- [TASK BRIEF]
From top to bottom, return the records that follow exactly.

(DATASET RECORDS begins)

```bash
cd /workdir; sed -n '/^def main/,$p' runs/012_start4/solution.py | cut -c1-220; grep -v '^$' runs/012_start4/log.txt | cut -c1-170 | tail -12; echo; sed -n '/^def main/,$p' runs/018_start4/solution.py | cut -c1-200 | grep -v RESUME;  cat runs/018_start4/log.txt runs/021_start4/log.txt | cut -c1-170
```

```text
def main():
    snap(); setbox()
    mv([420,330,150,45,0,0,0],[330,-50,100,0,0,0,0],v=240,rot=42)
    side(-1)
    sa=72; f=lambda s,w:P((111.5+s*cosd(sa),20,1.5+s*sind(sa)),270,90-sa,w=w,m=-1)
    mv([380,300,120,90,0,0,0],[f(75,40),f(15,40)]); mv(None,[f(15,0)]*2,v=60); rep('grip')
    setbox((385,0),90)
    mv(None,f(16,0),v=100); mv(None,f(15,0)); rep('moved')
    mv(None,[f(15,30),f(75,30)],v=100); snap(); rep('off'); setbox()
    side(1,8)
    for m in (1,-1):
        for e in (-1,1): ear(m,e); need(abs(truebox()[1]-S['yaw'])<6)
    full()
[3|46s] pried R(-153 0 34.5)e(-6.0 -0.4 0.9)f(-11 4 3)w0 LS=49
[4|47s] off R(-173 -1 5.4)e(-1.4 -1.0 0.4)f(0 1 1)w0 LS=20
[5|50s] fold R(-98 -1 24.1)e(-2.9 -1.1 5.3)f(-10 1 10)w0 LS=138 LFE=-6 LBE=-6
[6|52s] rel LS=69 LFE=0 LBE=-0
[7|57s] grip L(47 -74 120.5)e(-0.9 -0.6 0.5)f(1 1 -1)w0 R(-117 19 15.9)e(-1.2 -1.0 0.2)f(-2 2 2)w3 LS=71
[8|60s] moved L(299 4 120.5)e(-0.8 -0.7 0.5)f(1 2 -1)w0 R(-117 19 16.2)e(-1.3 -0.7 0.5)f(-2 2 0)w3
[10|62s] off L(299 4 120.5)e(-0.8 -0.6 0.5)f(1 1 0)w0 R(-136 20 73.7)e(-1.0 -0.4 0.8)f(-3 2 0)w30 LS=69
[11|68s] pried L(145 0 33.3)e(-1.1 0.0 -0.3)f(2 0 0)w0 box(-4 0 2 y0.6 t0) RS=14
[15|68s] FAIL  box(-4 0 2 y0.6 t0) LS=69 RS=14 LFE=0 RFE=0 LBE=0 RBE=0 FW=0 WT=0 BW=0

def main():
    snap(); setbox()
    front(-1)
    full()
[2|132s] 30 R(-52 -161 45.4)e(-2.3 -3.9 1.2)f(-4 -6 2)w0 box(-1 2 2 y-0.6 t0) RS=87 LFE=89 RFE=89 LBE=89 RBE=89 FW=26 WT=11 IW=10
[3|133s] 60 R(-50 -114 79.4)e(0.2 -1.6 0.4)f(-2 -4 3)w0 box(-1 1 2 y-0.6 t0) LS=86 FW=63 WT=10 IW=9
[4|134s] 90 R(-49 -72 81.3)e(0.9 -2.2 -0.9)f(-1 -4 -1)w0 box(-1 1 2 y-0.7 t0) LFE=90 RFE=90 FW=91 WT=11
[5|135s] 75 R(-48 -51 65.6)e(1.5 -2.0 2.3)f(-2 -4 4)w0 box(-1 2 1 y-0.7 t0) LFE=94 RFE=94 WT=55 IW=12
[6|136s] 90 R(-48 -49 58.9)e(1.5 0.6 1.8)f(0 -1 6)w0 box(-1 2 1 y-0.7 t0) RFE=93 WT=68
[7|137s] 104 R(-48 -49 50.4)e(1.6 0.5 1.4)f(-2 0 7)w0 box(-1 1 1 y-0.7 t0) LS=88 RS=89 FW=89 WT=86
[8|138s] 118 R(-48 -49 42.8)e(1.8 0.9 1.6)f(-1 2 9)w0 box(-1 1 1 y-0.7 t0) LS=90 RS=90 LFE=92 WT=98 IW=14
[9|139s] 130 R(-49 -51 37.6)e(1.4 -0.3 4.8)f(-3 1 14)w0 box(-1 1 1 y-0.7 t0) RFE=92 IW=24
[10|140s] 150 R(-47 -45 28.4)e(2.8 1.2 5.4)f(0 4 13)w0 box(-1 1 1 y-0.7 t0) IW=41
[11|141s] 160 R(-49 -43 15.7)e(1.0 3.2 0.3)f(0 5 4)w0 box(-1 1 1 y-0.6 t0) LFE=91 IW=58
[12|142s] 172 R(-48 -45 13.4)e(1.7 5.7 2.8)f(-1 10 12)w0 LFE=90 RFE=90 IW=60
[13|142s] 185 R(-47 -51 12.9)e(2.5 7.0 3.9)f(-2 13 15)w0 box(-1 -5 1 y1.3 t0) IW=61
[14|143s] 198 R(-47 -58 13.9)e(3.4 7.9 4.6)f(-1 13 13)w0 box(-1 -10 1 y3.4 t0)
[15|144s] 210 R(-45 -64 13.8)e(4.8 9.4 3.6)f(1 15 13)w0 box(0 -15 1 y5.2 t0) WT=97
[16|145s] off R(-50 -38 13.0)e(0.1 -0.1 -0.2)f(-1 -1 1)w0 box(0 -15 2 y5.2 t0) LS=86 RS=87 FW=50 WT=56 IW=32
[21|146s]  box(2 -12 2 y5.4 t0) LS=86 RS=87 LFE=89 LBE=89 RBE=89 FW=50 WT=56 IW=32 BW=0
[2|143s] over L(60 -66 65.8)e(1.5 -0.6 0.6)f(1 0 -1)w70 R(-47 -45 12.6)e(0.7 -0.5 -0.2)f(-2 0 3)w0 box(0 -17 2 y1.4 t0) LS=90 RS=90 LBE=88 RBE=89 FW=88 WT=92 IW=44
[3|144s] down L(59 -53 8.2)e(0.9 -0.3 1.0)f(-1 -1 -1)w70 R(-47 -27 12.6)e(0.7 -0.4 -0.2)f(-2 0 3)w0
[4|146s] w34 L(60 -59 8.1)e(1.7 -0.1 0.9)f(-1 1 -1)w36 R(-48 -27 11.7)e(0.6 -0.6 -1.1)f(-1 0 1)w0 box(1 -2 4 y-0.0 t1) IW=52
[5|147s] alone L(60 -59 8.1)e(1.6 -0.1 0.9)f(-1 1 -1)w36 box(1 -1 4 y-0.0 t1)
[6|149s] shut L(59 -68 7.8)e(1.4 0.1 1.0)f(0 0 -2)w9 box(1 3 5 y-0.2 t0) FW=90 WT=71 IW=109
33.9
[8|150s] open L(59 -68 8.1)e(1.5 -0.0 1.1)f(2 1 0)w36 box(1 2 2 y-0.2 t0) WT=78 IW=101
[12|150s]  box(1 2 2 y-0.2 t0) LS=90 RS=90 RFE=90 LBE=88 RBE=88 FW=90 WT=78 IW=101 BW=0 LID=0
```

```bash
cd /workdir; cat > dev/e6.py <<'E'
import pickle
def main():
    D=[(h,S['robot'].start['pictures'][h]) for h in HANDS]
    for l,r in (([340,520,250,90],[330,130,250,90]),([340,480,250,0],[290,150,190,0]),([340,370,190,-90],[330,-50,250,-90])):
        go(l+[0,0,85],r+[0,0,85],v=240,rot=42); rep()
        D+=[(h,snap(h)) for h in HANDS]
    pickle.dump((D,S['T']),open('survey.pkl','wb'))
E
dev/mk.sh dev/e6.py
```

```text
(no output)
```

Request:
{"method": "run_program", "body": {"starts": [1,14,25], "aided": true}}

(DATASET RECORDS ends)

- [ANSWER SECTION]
```bash
cd /workdir; sed -n '/^def main/,$p' runs/012_start4/solution.py | cut -c1-220; grep -v '^$' runs/012_start4/log.txt | cut -c1-170 | tail -12; echo; sed -n '/^def main/,$p' runs/018_start4/solution.py | cut -c1-200 | grep -v RESUME;  cat runs/018_start4/log.txt runs/021_start4/log.txt | cut -c1-170
```

```text
def main():
    snap(); setbox()
    mv([420,330,150,45,0,0,0],[330,-50,100,0,0,0,0],v=240,rot=42)
    side(-1)
    sa=72; f=lambda s,w:P((111.5+s*cosd(sa),20,1.5+s*sind(sa)),270,90-sa,w=w,m=-1)
    mv([380,300,120,90,0,0,0],[f(75,40),f(15,40)]); mv(None,[f(15,0)]*2,v=60); rep('grip')
    setbox((385,0),90)
    mv(None,f(16,0),v=100); mv(None,f(15,0)); rep('moved')
    mv(None,[f(15,30),f(75,30)],v=100); snap(); rep('off'); setbox()
    side(1,8)
    for m in (1,-1):
        for e in (-1,1): ear(m,e); need(abs(truebox()[1]-S['yaw'])<6)
    full()
[3|46s] pried R(-153 0 34.5)e(-6.0 -0.4 0.9)f(-11 4 3)w0 LS=49
[4|47s] off R(-173 -1 5.4)e(-1.4 -1.0 0.4)f(0 1 1)w0 LS=20
[5|50s] fold R(-98 -1 24.1)e(-2.9 -1.1 5.3)f(-10 1 10)w0 LS=138 LFE=-6 LBE=-6
[6|52s] rel LS=69 LFE=0 LBE=-0
[7|57s] grip L(47 -74 120.5)e(-0.9 -0.6 0.5)f(1 1 -1)w0 R(-117 19 15.9)e(-1.2 -1.0 0.2)f(-2 2 2)w3 LS=71
[8|60s] moved L(299 4 120.5)e(-0.8 -0.7 0.5)f(1 2 -1)w0 R(-117 19 16.2)e(-1.3 -0.7 0.5)f(-2 2 0)w3
[10|62s] off L(299 4 120.5)e(-0.8 -0.6 0.5)f(1 1 0)w0 R(-136 20 73.7)e(-1.0 -0.4 0.8)f(-3 2 0)w30 LS=69
[11|68s] pried L(145 0 33.3)e(-1.1 0.0 -0.3)f(2 0 0)w0 box(-4 0 2 y0.6 t0) RS=14
[15|68s] FAIL  box(-4 0 2 y0.6 t0) LS=69 RS=14 LFE=0 RFE=0 LBE=0 RBE=0 FW=0 WT=0 BW=0

def main():
    snap(); setbox()
    front(-1)
    full()
[2|132s] 30 R(-52 -161 45.4)e(-2.3 -3.9 1.2)f(-4 -6 2)w0 box(-1 2 2 y-0.6 t0) RS=87 LFE=89 RFE=89 LBE=89 RBE=89 FW=26 WT=11 IW=10
[3|133s] 60 R(-50 -114 79.4)e(0.2 -1.6 0.4)f(-2 -4 3)w0 box(-1 1 2 y-0.6 t0) LS=86 FW=63 WT=10 IW=9
[4|134s] 90 R(-49 -72 81.3)e(0.9 -2.2 -0.9)f(-1 -4 -1)w0 box(-1 1 2 y-0.7 t0) LFE=90 RFE=90 FW=91 WT=11
[5|135s] 75 R(-48 -51 65.6)e(1.5 -2.0 2.3)f(-2 -4 4)w0 box(-1 2 1 y-0.7 t0) LFE=94 RFE=94 WT=55 IW=12
[6|136s] 90 R(-48 -49 58.9)e(1.5 0.6 1.8)f(0 -1 6)w0 box(-1 2 1 y-0.7 t0) RFE=93 WT=68
[7|137s] 104 R(-48 -49 50.4)e(1.6 0.5 1.4)f(-2 0 7)w0 box(-1 1 1 y-0.7 t0) LS=88 RS=89 FW=89 WT=86
[8|138s] 118 R(-48 -49 42.8)e(1.8 0.9 1.6)f(-1 2 9)w0 box(-1 1 1 y-0.7 t0) LS=90 RS=90 LFE=92 WT=98 IW=14
[9|139s] 130 R(-49 -51 37.6)e(1.4 -0.3 4.8)f(-3 1 14)w0 box(-1 1 1 y-0.7 t0) RFE=92 IW=24
[10|140s] 150 R(-47 -45 28.4)e(2.8 1.2 5.4)f(0 4 13)w0 box(-1 1 1 y-0.7 t0) IW=41
[11|141s] 160 R(-49 -43 15.7)e(1.0 3.2 0.3)f(0 5 4)w0 box(-1 1 1 y-0.6 t0) LFE=91 IW=58
[12|142s] 172 R(-48 -45 13.4)e(1.7 5.7 2.8)f(-1 10 12)w0 LFE=90 RFE=90 IW=60
[13|142s] 185 R(-47 -51 12.9)e(2.5 7.0 3.9)f(-2 13 15)w0 box(-1 -5 1 y1.3 t0) IW=61
[14|143s] 198 R(-47 -58 13.9)e(3.4 7.9 4.6)f(-1 13 13)w0 box(-1 -10 1 y3.4 t0)
[15|144s] 210 R(-45 -64 13.8)e(4.8 9.4 3.6)f(1 15 13)w0 box(0 -15 1 y5.2 t0) WT=97
[16|145s] off R(-50 -38 13.0)e(0.1 -0.1 -0.2)f(-1 -1 1)w0 box(0 -15 2 y5.2 t0) LS=86 RS=87 FW=50 WT=56 IW=32
[21|146s]  box(2 -12 2 y5.4 t0) LS=86 RS=87 LFE=89 LBE=89 RBE=89 FW=50 WT=56 IW=32 BW=0
[2|143s] over L(60 -66 65.8)e(1.5 -0.6 0.6)f(1 0 -1)w70 R(-47 -45 12.6)e(0.7 -0.5 -0.2)f(-2 0 3)w0 box(0 -17 2 y1.4 t0) LS=90 RS=90 LBE=88 RBE=89 FW=88 WT=92 IW=44
[3|144s] down L(59 -53 8.2)e(0.9 -0.3 1.0)f(-1 -1 -1)w70 R(-47 -27 12.6)e(0.7 -0.4 -0.2)f(-2 0 3)w0
[4|146s] w34 L(60 -59 8.1)e(1.7 -0.1 0.9)f(-1 1 -1)w36 R(-48 -27 11.7)e(0.6 -0.6 -1.1)f(-1 0 1)w0 box(1 -2 4 y-0.0 t1) IW=52
[5|147s] alone L(60 -59 8.1)e(1.6 -0.1 0.9)f(-1 1 -1)w36 box(1 -1 4 y-0.0 t1)
[6|149s] shut L(59 -68 7.8)e(1.4 0.1 1.0)f(0 0 -2)w9 box(1 3 5 y-0.2 t0) FW=90 WT=71 IW=109
33.9
[8|150s] open L(59 -68 8.1)e(1.5 -0.0 1.1)f(2 1 0)w36 box(1 2 2 y-0.2 t0) WT=78 IW=101
[12|150s]  box(1 2 2 y-0.2 t0) LS=90 RS=90 RFE=90 LBE=88 RBE=88 FW=90 WT=78 IW=101 BW=0 LID=0
```

```bash
cd /workdir; cat > dev/e6.py <<'E'
import pickle
def main():
    D=[(h,S['robot'].start['pictures'][h]) for h in HANDS]
    for l,r in (([340,520,250,90],[330,130,250,90]),([340,480,250,0],[290,150,190,0]),([340,370,190,-90],[330,-50,250,-90])):
        go(l+[0,0,85],r+[0,0,85],v=240,rot=42); rep()
        D+=[(h,snap(h)) for h in HANDS]
    pickle.dump((D,S['T']),open('survey.pkl','wb'))
E
dev/mk.sh dev/e6.py
```

```text
(no output)
```

Request:
{"method": "run_program", "body": {"starts": [1,14,25], "aided": true}}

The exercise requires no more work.